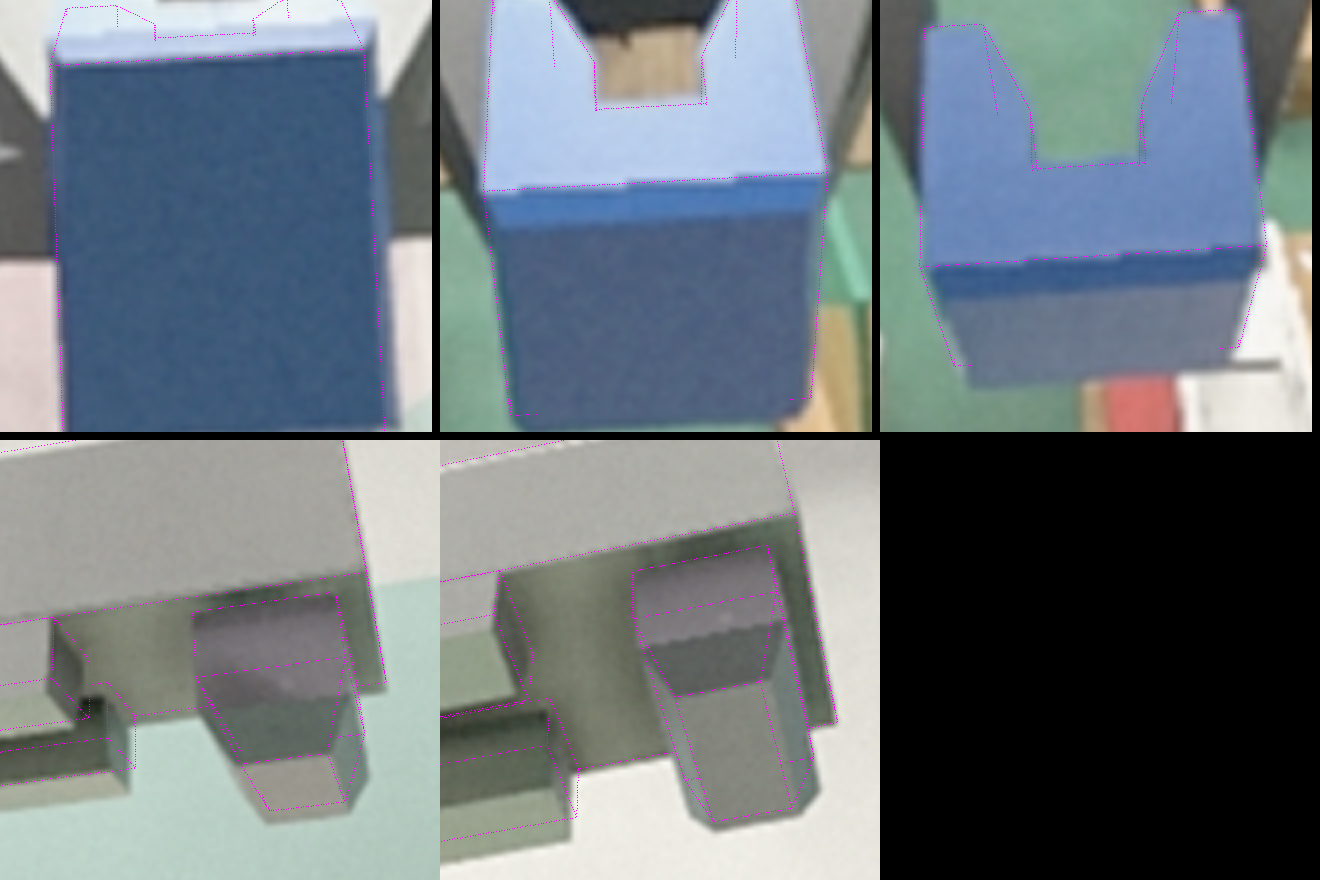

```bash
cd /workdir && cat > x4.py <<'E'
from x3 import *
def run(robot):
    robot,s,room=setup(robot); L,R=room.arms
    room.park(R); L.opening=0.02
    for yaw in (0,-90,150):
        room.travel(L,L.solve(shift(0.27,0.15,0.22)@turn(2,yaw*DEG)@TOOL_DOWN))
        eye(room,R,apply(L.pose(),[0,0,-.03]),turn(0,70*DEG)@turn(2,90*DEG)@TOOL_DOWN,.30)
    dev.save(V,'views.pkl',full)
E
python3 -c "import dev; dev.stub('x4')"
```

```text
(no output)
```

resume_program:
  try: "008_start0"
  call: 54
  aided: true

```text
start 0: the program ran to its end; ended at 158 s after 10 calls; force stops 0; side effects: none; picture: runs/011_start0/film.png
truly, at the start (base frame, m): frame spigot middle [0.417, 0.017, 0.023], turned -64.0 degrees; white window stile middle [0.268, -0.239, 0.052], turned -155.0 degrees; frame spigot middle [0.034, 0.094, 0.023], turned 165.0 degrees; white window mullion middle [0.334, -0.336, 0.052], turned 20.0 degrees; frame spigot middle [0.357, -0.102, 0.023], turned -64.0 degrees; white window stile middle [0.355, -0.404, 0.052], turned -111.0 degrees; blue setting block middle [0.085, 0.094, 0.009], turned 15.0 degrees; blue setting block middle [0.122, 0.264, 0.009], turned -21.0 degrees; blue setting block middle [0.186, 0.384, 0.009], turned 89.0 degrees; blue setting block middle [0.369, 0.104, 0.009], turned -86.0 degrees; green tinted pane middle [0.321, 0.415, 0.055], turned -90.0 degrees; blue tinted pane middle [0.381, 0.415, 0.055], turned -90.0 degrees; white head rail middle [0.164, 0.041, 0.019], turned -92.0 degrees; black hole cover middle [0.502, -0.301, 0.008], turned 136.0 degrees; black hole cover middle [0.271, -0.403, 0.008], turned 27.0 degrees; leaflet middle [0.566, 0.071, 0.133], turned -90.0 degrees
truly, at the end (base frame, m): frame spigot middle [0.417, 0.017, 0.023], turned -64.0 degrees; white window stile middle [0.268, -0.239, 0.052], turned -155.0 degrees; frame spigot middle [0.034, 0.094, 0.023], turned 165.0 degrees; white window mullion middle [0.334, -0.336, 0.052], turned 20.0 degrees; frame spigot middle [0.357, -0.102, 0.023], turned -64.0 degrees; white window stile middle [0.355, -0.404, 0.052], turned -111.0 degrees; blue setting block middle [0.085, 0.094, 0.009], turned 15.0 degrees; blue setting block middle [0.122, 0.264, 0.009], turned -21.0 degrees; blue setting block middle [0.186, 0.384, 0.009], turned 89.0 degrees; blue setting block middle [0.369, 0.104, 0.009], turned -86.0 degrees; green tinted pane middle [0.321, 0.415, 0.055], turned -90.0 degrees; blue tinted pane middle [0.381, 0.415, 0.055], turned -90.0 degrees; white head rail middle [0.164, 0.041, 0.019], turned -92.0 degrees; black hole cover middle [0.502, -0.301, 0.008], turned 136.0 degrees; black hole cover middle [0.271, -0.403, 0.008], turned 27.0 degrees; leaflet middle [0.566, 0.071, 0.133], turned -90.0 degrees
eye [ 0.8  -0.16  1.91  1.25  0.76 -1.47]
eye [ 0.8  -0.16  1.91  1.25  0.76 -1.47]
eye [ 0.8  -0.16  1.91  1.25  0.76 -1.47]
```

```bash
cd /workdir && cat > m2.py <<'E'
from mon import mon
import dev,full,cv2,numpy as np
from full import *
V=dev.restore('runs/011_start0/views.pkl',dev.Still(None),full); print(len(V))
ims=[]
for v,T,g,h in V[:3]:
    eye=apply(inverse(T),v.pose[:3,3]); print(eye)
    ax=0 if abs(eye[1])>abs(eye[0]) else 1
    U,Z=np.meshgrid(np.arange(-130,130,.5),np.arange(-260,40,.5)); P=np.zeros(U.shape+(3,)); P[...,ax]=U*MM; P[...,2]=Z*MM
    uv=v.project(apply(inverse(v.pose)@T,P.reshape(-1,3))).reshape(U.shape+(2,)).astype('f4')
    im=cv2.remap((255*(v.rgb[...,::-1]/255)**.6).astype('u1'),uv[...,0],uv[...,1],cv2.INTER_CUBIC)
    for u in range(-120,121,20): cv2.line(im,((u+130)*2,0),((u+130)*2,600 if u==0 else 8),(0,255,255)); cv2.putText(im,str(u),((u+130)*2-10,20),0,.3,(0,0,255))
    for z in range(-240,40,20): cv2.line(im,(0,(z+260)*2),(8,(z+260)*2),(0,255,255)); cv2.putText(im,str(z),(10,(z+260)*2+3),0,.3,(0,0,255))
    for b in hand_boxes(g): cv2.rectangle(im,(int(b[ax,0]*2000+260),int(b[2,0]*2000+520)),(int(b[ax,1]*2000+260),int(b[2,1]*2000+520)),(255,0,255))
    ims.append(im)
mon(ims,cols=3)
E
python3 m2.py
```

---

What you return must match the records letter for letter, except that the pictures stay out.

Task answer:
```bash
cd /workdir && cat > x4.py <<'E'
from x3 import *
def run(robot):
    robot,s,room=setup(robot); L,R=room.arms
    room.park(R); L.opening=0.02
    for yaw in (0,-90,150):
        room.travel(L,L.solve(shift(0.27,0.15,0.22)@turn(2,yaw*DEG)@TOOL_DOWN))
        eye(room,R,apply(L.pose(),[0,0,-.03]),turn(0,70*DEG)@turn(2,90*DEG)@TOOL_DOWN,.30)
    dev.save(V,'views.pkl',full)
E
python3 -c "import dev; dev.stub('x4')"
```

```text
(no output)
```

resume_program:
  try: "008_start0"
  call: 54
  aided: true

```text
start 0: the program ran to its end; ended at 158 s after 10 calls; force stops 0; side effects: none; picture: runs/011_start0/film.png
truly, at the start (base frame, m): frame spigot middle [0.417, 0.017, 0.023], turned -64.0 degrees; white window stile middle [0.268, -0.239, 0.052], turned -155.0 degrees; frame spigot middle [0.034, 0.094, 0.023], turned 165.0 degrees; white window mullion middle [0.334, -0.336, 0.052], turned 20.0 degrees; frame spigot middle [0.357, -0.102, 0.023], turned -64.0 degrees; white window stile middle [0.355, -0.404, 0.052], turned -111.0 degrees; blue setting block middle [0.085, 0.094, 0.009], turned 15.0 degrees; blue setting block middle [0.122, 0.264, 0.009], turned -21.0 degrees; blue setting block middle [0.186, 0.384, 0.009], turned 89.0 degrees; blue setting block middle [0.369, 0.104, 0.009], turned -86.0 degrees; green tinted pane middle [0.321, 0.415, 0.055], turned -90.0 degrees; blue tinted pane middle [0.381, 0.415, 0.055], turned -90.0 degrees; white head rail middle [0.164, 0.041, 0.019], turned -92.0 degrees; black hole cover middle [0.502, -0.301, 0.008], turned 136.0 degrees; black hole cover middle [0.271, -0.403, 0.008], turned 27.0 degrees; leaflet middle [0.566, 0.071, 0.133], turned -90.0 degrees
truly, at the end (base frame, m): frame spigot middle [0.417, 0.017, 0.023], turned -64.0 degrees; white window stile middle [0.268, -0.239, 0.052], turned -155.0 degrees; frame spigot middle [0.034, 0.094, 0.023], turned 165.0 degrees; white window mullion middle [0.334, -0.336, 0.052], turned 20.0 degrees; frame spigot middle [0.357, -0.102, 0.023], turned -64.0 degrees; white window stile middle [0.355, -0.404, 0.052], turned -111.0 degrees; blue setting block middle [0.085, 0.094, 0.009], turned 15.0 degrees; blue setting block middle [0.122, 0.264, 0.009], turned -21.0 degrees; blue setting block middle [0.186, 0.384, 0.009], turned 89.0 degrees; blue setting block middle [0.369, 0.104, 0.009], turned -86.0 degrees; green tinted pane middle [0.321, 0.415, 0.055], turned -90.0 degrees; blue tinted pane middle [0.381, 0.415, 0.055], turned -90.0 degrees; white head rail middle [0.164, 0.041, 0.019], turned -92.0 degrees; black hole cover middle [0.502, -0.301, 0.008], turned 136.0 degrees; black hole cover middle [0.271, -0.403, 0.008], turned 27.0 degrees; leaflet middle [0.566, 0.071, 0.133], turned -90.0 degrees
eye [ 0.8  -0.16  1.91  1.25  0.76 -1.47]
eye [ 0.8  -0.16  1.91  1.25  0.76 -1.47]
eye [ 0.8  -0.16  1.91  1.25  0.76 -1.47]
```

```bash
cd /workdir && cat > m2.py <<'E'
from mon import mon
import dev,full,cv2,numpy as np
from full import *
V=dev.restore('runs/011_start0/views.pkl',dev.Still(None),full); print(len(V))
ims=[]
for v,T,g,h in V[:3]:
    eye=apply(inverse(T),v.pose[:3,3]); print(eye)
    ax=0 if abs(eye[1])>abs(eye[0]) else 1
    U,Z=np.meshgrid(np.arange(-130,130,.5),np.arange(-260,40,.5)); P=np.zeros(U.shape+(3,)); P[...,ax]=U*MM; P[...,2]=Z*MM
    uv=v.project(apply(inverse(v.pose)@T,P.reshape(-1,3))).reshape(U.shape+(2,)).astype('f4')
    im=cv2.remap((255*(v.rgb[...,::-1]/255)**.6).astype('u1'),uv[...,0],uv[...,1],cv2.INTER_CUBIC)
    for u in range(-120,121,20): cv2.line(im,((u+130)*2,0),((u+130)*2,600 if u==0 else 8),(0,255,255)); cv2.putText(im,str(u),((u+130)*2-10,20),0,.3,(0,0,255))
    for z in range(-240,40,20): cv2.line(im,(0,(z+260)*2),(8,(z+260)*2),(0,255,255)); cv2.putText(im,str(z),(10,(z+260)*2+3),0,.3,(0,0,255))
    for b in hand_boxes(g): cv2.rectangle(im,(int(b[ax,0]*2000+260),int(b[2,0]*2000+520)),(int(b[ax,1]*2000+260),int(b[2,1]*2000+520)),(255,0,255))
    ims.append(im)
mon(ims,cols=3)
E
python3 m2.py
```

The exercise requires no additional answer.